Studies show that consumers will spend more on simpler experiences than on the complicated ones. Contrary to the “bells & whistles” idea, consumers seem to understand that the less complicated something is, the less there is that can go wrong. Starbucks is a good example (this year’s number ten simple U.S. brand): You a pay a premium, but you get exactly what you want and you get it right now. Easy. Yes, you can get more than coffee, but the emphasis is on what Starbucks does best and what the public wants the most.
 
Perhaps the more powerful idea is that an easily-understood brand is more trustworthy. Example: McDonald’s (currently America’s number three simple brand).
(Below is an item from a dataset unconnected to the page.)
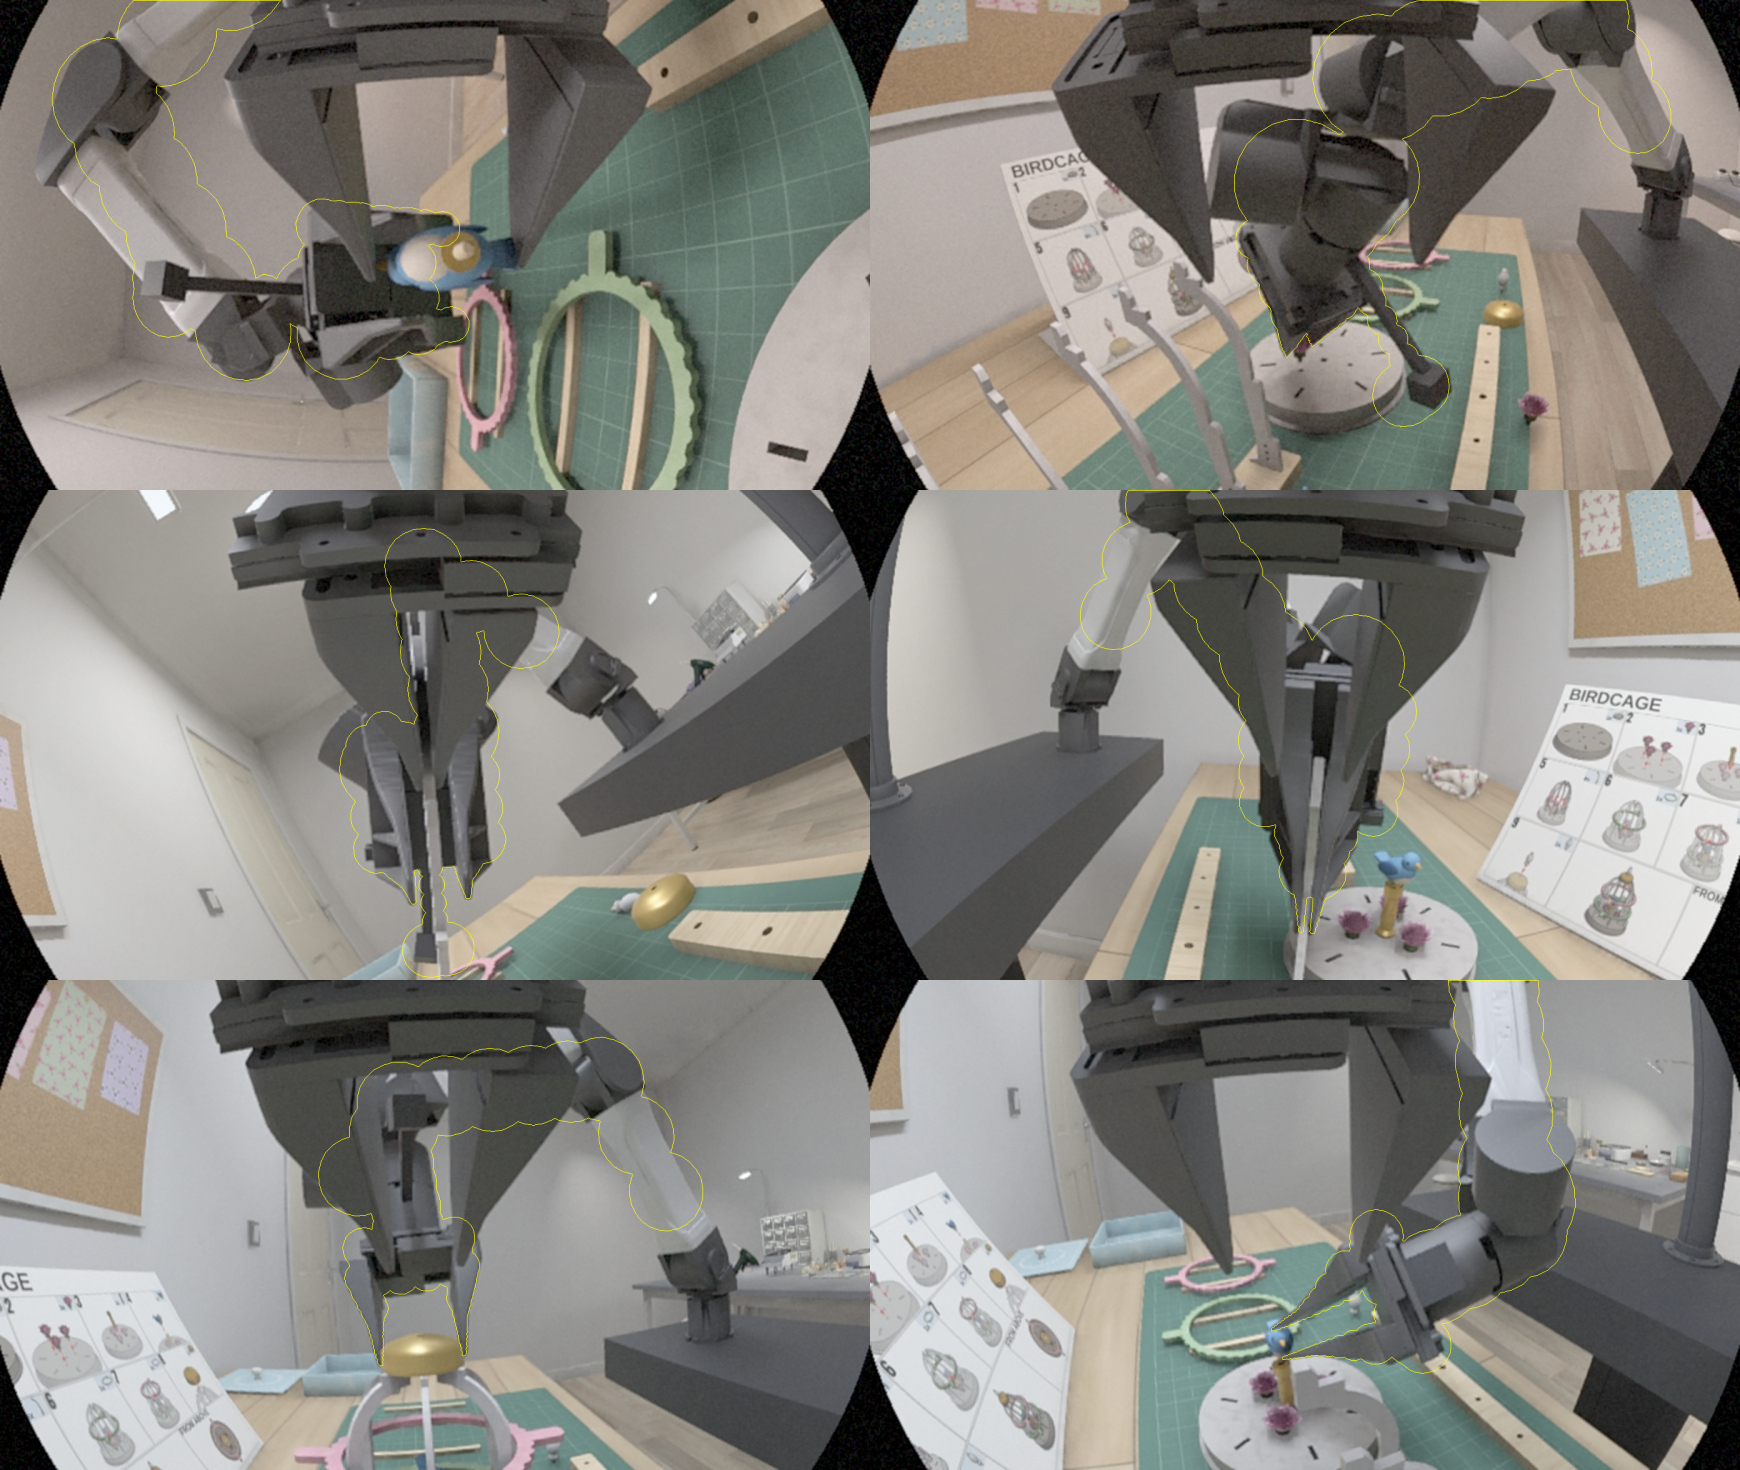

To understand the meaning of the McDonald’s brand is to know exactly what you’re going to get at McDonald’s. Even if you think McDonald’s food is consistently bad, its consistency is comforting. With that kind of identity, consumers are comfortable not only interacting with the brand, but recommending it to friends as well.
 

Today’s latest marketing trends:

Social media has hit the big-time. #duh. Here’s what’s new: From the standpoint of technology and marketing sophistication, social media is maturing, despite its juvenile content on some networks. Social media is quickly becoming a tool for retaining preferred customers in addition to finding new customers. Social media marketing strategies are a necessity for business survival, not a luxury. And to top things off, SEO and social media are becoming progressively more integrated, with highly-shared links translating to highly-ranked searches. Individual networks are still jockeying for position (Foursquare is down, MySpace is back up, LinkedIn is still up, Facebook is down among youth, Twitter is up among youth), but the overall trend continues upward. What you can take from this is recognizing which social media works best with your target demographic.
 
Mobile computing has heated up quickly. Websites that are not currently optimized for mobile use are losing. Businesses that are launching their own mobile apps and services are winning. And, consumers are not just swapping PC’s for iPhones—they continue to use mobile devices for tasks they never asked their PC’s to do, paving the way for new marketing opportunities. These include the digital wallet (with new mobile loyalty programs), location-based point-of-decision communications (such as just-in-time delivery of incentives and coupons) and QR codes—a technology that has matured and raised expectations of creativity.
Content rules; visual content rules even more. The pressures to develop content better and faster have never been greater. And there’s a twist: visual content is killing text-based content. The hottest social media networks are those that focus on images and video, not just words; infographics are killing pure data. On websites, the need for creative, relevant content continues to grow with each Google Search Engine algorithm update.
 
Simpler is better. Overwhelmed by sensory input, consumers are opting for brands with easily-understood, simple messages. Trust, referral of friends and eagerness to engage a brand all increase dramatically as complexity declines.
Reputation Management is becoming a critical factor for businesses of every size. Even the tiniest, most obscure restaurant has numerous online reviews to support it or dump on it. Disgruntled customers’ formerly empty threats to discredit a business are now a serious issue with the strength of the online commentary phenomena. Managing those comments aggressively but diplomatically is today’s marketing first aid kit. In addition, Reputation Management is cross-branding its importance into all facets of online marketing, to include: website optimization, mapping and social networking.